Sfweekly.com lampoons a trio of Northern California ex-gay ministries.

One group helps parents reinforce their own stereotypes about “the gay lifestyle” that they imagine their adult children to be living. Group leader Carol has no qualifications in counseling or medicine, so it’s no surprise when the parental support talk runs amok. The parents condemn their children to hell, outright. They imagine their children to be pedophiles. They collectively reinforce their own namecalling — lobbing exactly the sorts of insults and stereotypes about their children that, Carol claims, cause homosexuality: “People call them sissy-boy or queer or fag, and they begin to believe that.”  A bizarre sort of demon envy is evident, as the parents mistakenly attribute more power and influence to Satan than to God Almighty.

Like PFOX, this parents’ group seems never to have met honest, less-than-cured exgays. Is this because these parents barricade themselves within an artificial world of stereotypes, or is it because exgay advocates make no effort to set antigay parents’ groups straight?

“Jose,” the next profiled exgay advocate, is a bit more grounded in reality than the parents.

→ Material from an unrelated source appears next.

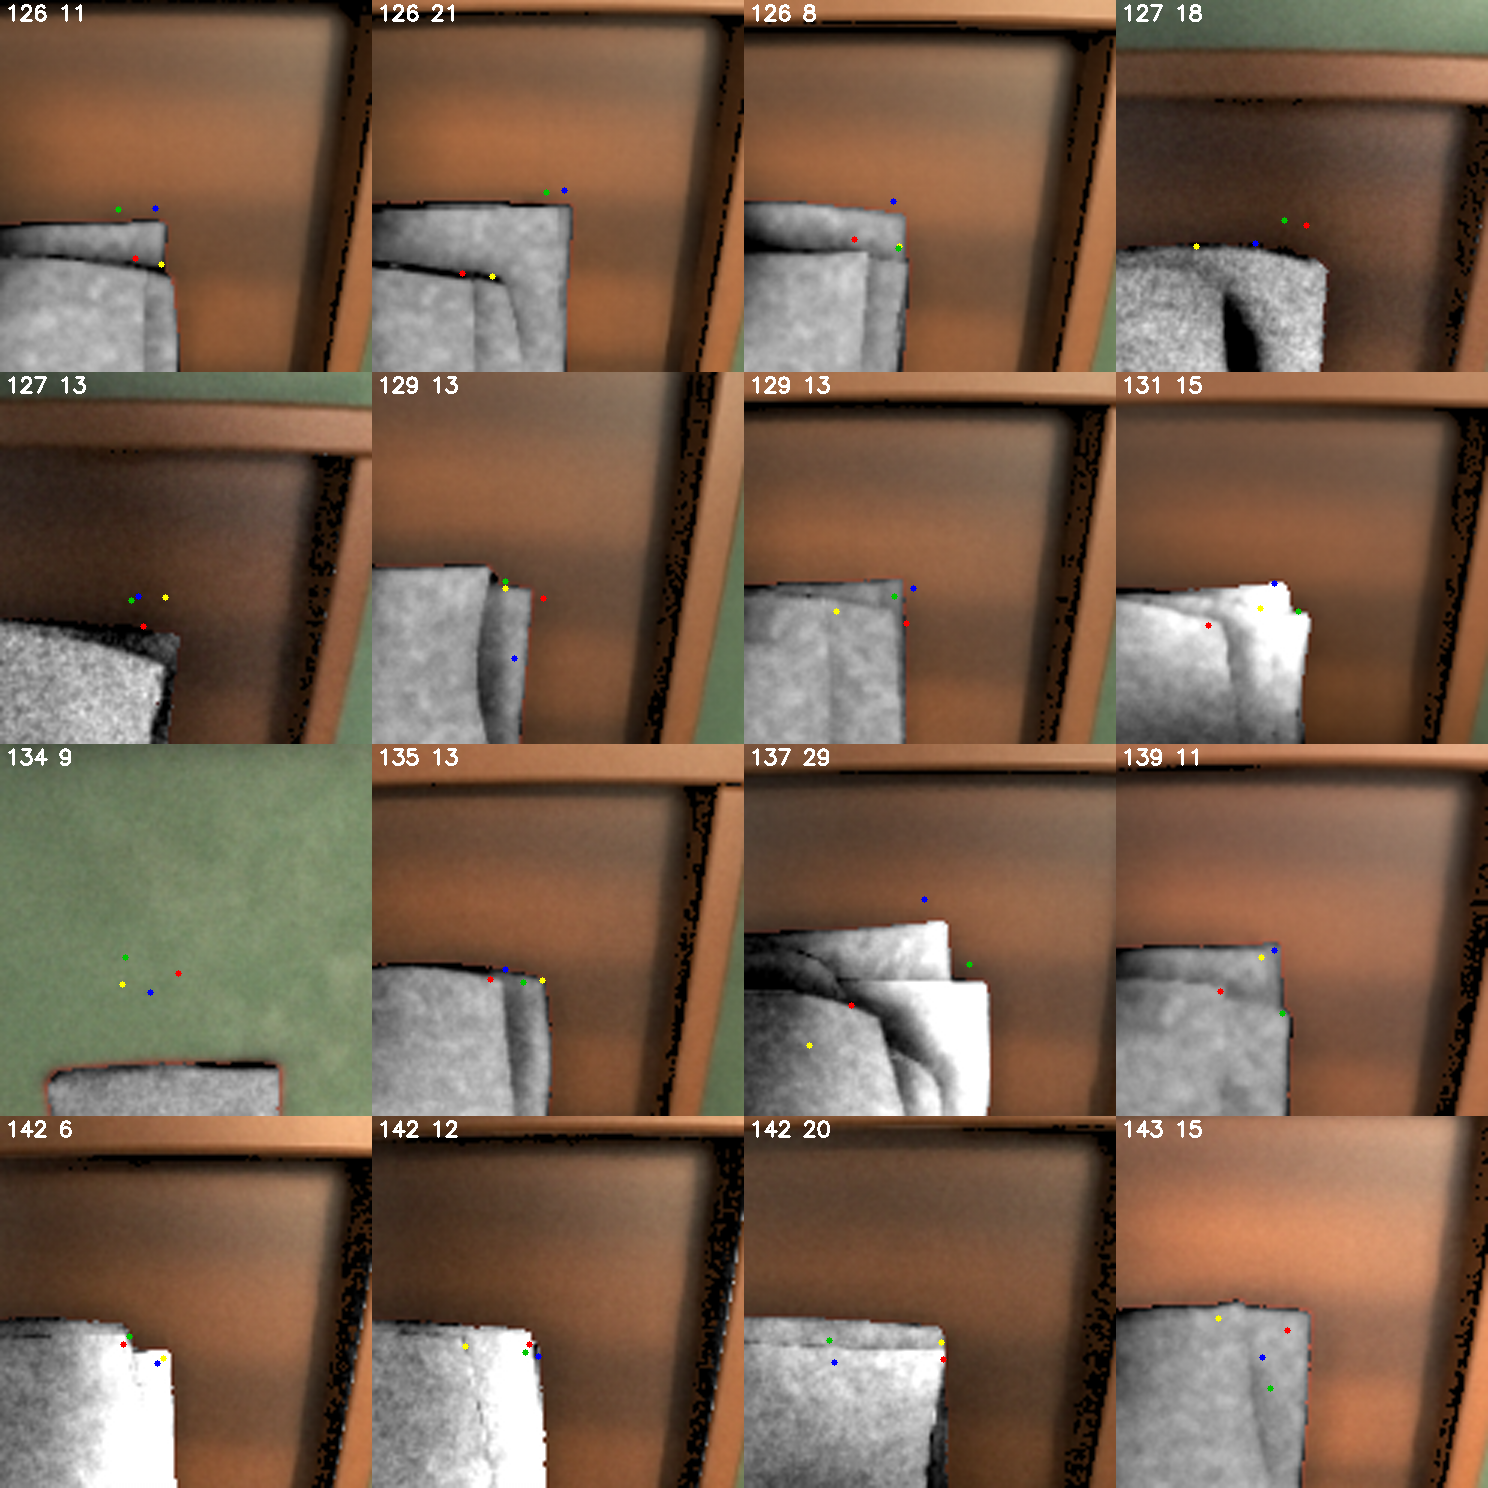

He is honest than change of sexual attraction is a slow process — but dishonest, perhaps, in failing to acknowledge that significant change, if it happens at all, rarely lasts long. What Jose seems to advocate is not healthy, sexually aware celibacy, but rather asexuality — a denial or suppression of all sexual attraction.

Whereas Jose sees the exgay lifestyle as a journey into asexuality, the sfweekly.com article portrays a third profiled ministry as a warrior cult. These warriors invent the vice of “cannibalism” when a healthy, unaddicted gay person offers no tangible vices to blame on homosexuality. The warriors also, allegedly, accuse all men of wanting lust, not intimacy. Naturally, this belief raises troubling questions about the warriors themselves:

If this were true of men, then aren’t the exgay warriors condemned to a life of lust? Is it really wise for women to marry lust addicts? And might these exgay warriors really be the “man-hating feminists” popularized by their own conservative mythology?

The sfweekly.com article doesn’t explore questions as deeply as I’d like. It identifies none of the exgay advocates or groups, so most of its observations are unverifiable. Furthermore, the writer’s disguises and deceptions steer the story in some intentionally extreme directions.

As it happens, the third ministry’s slogan easily identifies the group, via Google, as New Hope Ministries. The article might have benefited from a look at NHM’s history: It was founded by two of the exgay movement’s grandparents, Frank and Anita Worthen.

The damage allegedly done by the Worthens to former exgay clients is profiled in Wayne Besen’s book, Anything But Straight.